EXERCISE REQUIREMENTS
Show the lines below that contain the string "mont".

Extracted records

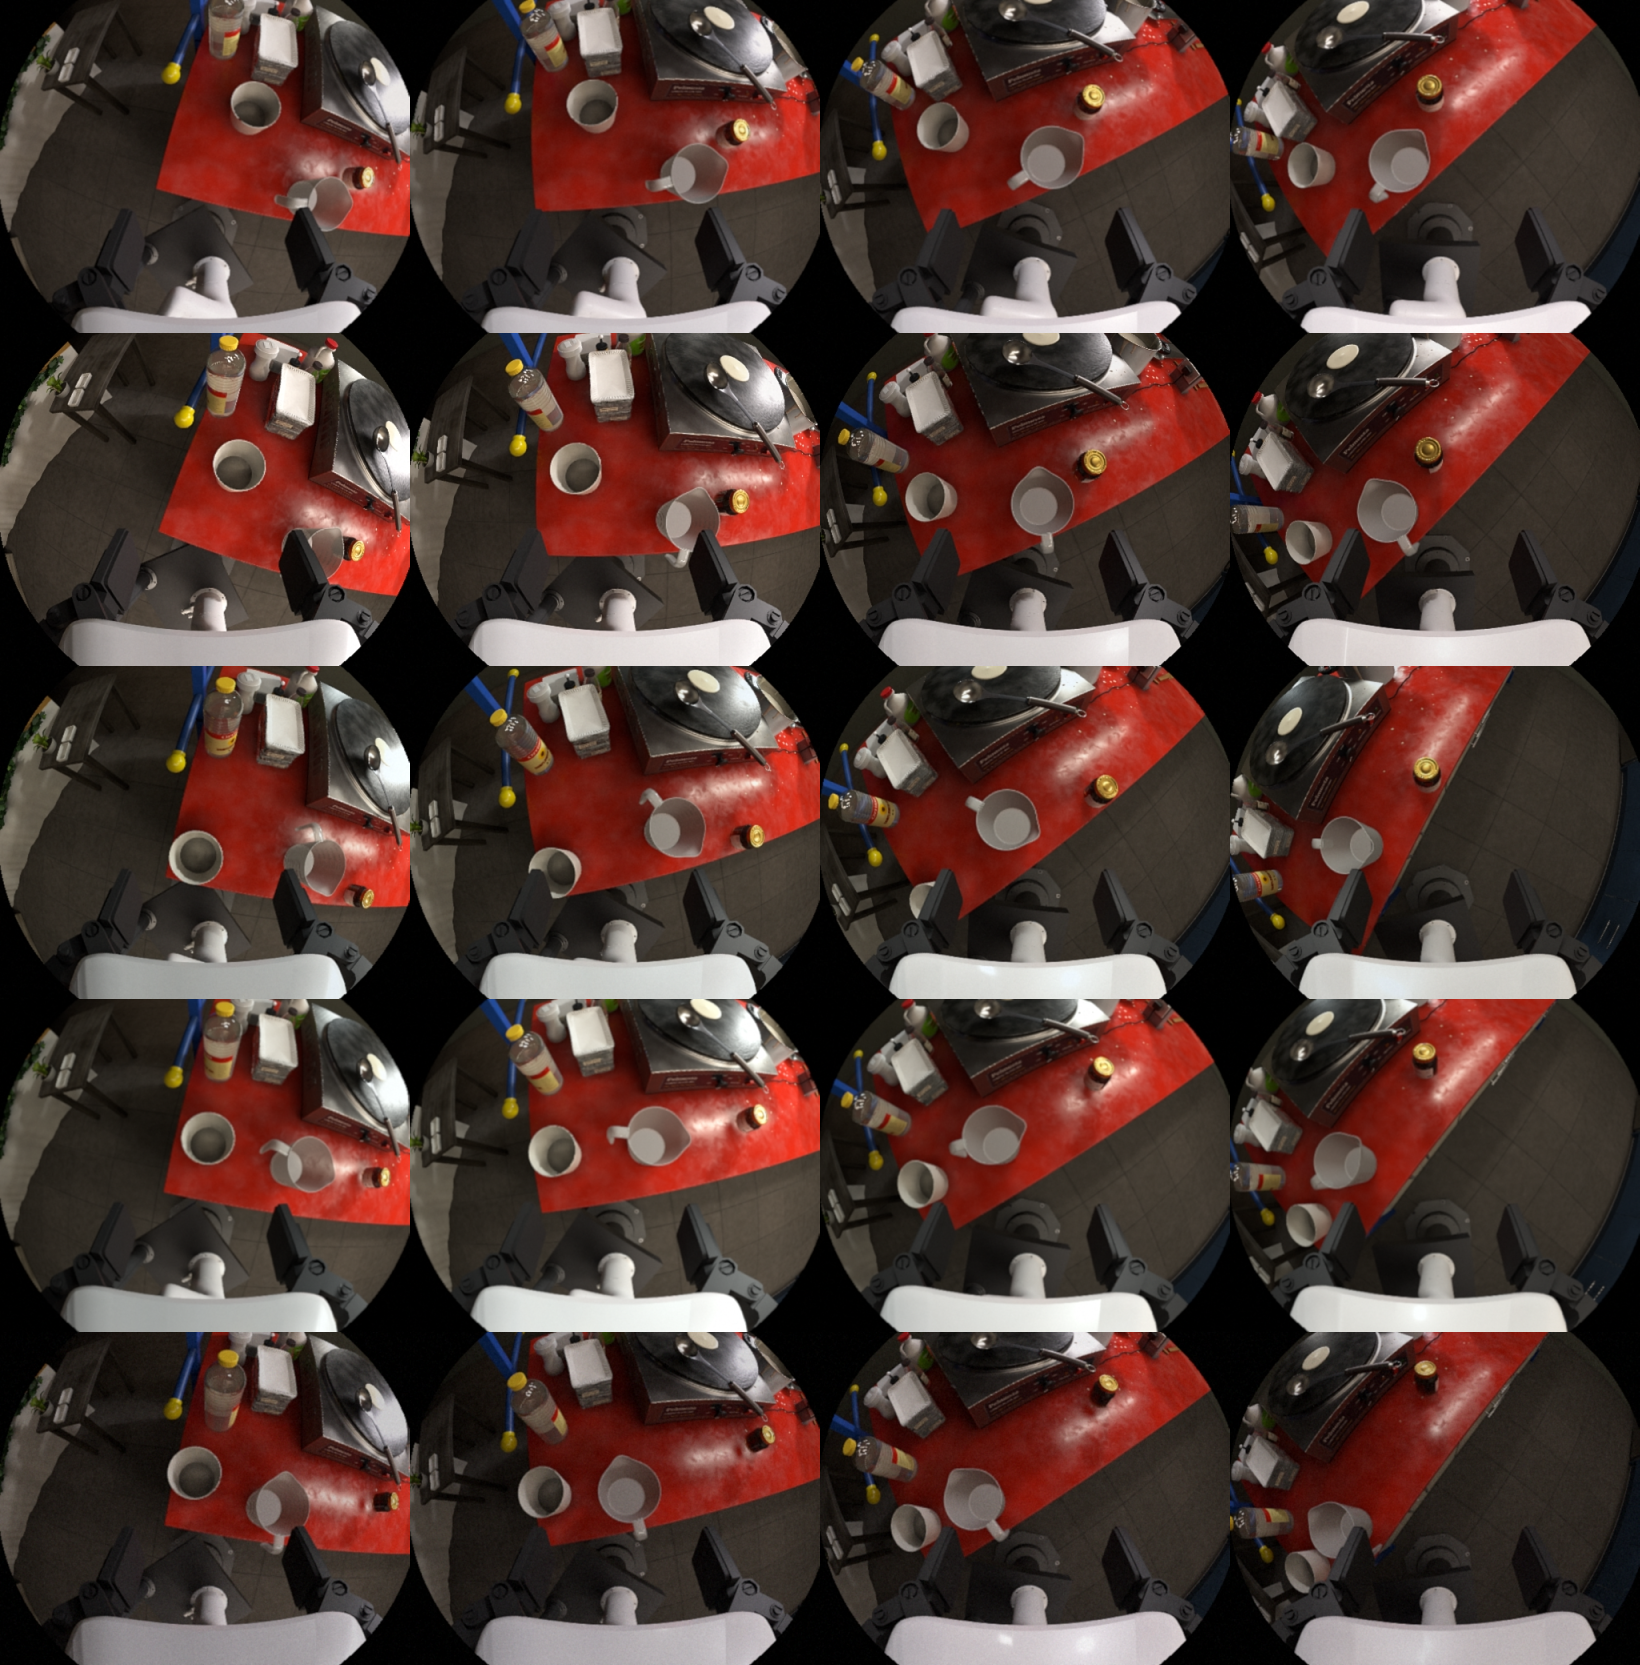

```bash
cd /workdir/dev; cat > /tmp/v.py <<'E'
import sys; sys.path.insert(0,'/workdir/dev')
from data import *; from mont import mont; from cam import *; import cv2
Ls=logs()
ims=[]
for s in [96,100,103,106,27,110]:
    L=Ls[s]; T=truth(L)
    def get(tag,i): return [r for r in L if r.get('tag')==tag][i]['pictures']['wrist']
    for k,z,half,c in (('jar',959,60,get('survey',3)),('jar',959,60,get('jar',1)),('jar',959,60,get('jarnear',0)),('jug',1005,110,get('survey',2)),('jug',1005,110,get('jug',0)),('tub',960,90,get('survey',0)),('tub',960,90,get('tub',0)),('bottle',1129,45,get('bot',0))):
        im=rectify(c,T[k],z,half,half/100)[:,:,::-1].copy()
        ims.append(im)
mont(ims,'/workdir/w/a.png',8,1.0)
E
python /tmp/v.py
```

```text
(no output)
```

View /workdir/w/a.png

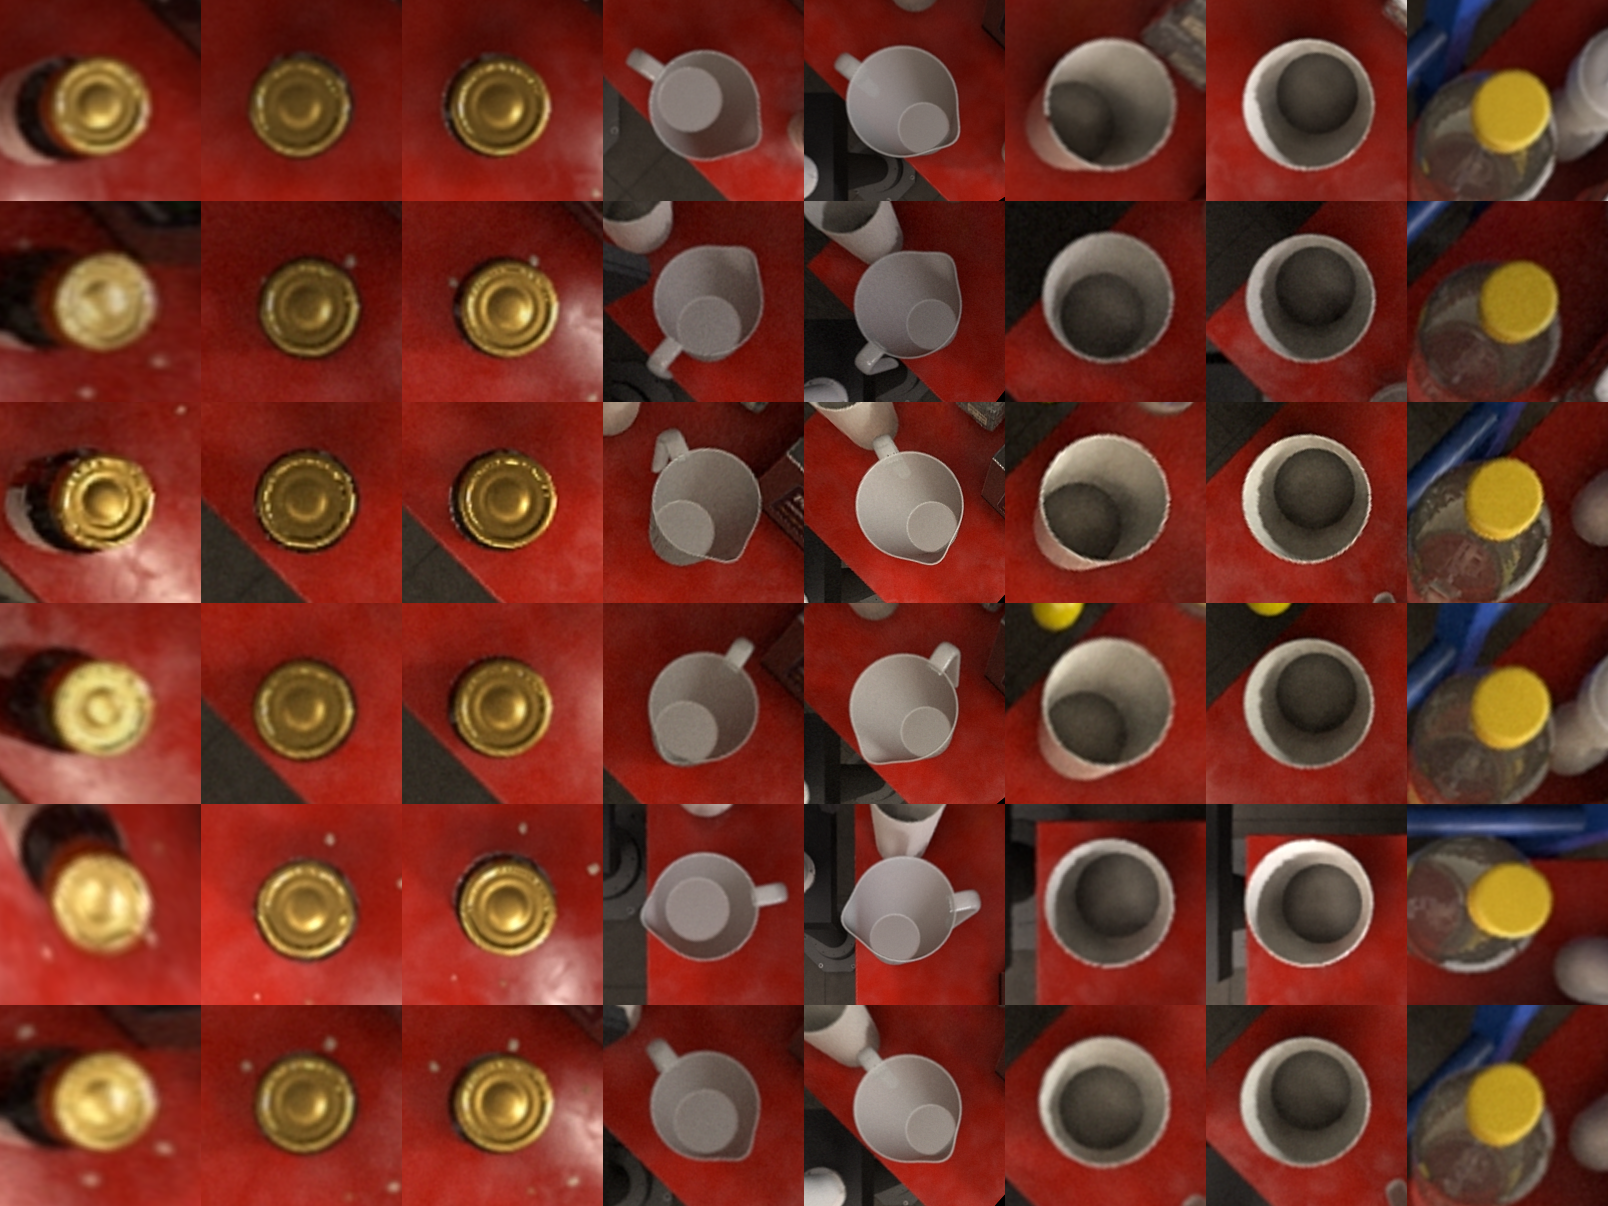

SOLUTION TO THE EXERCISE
from data import *; from mont import mont; from cam import *; import cv2
mont(ims,'/workdir/w/a.png',8,1.0)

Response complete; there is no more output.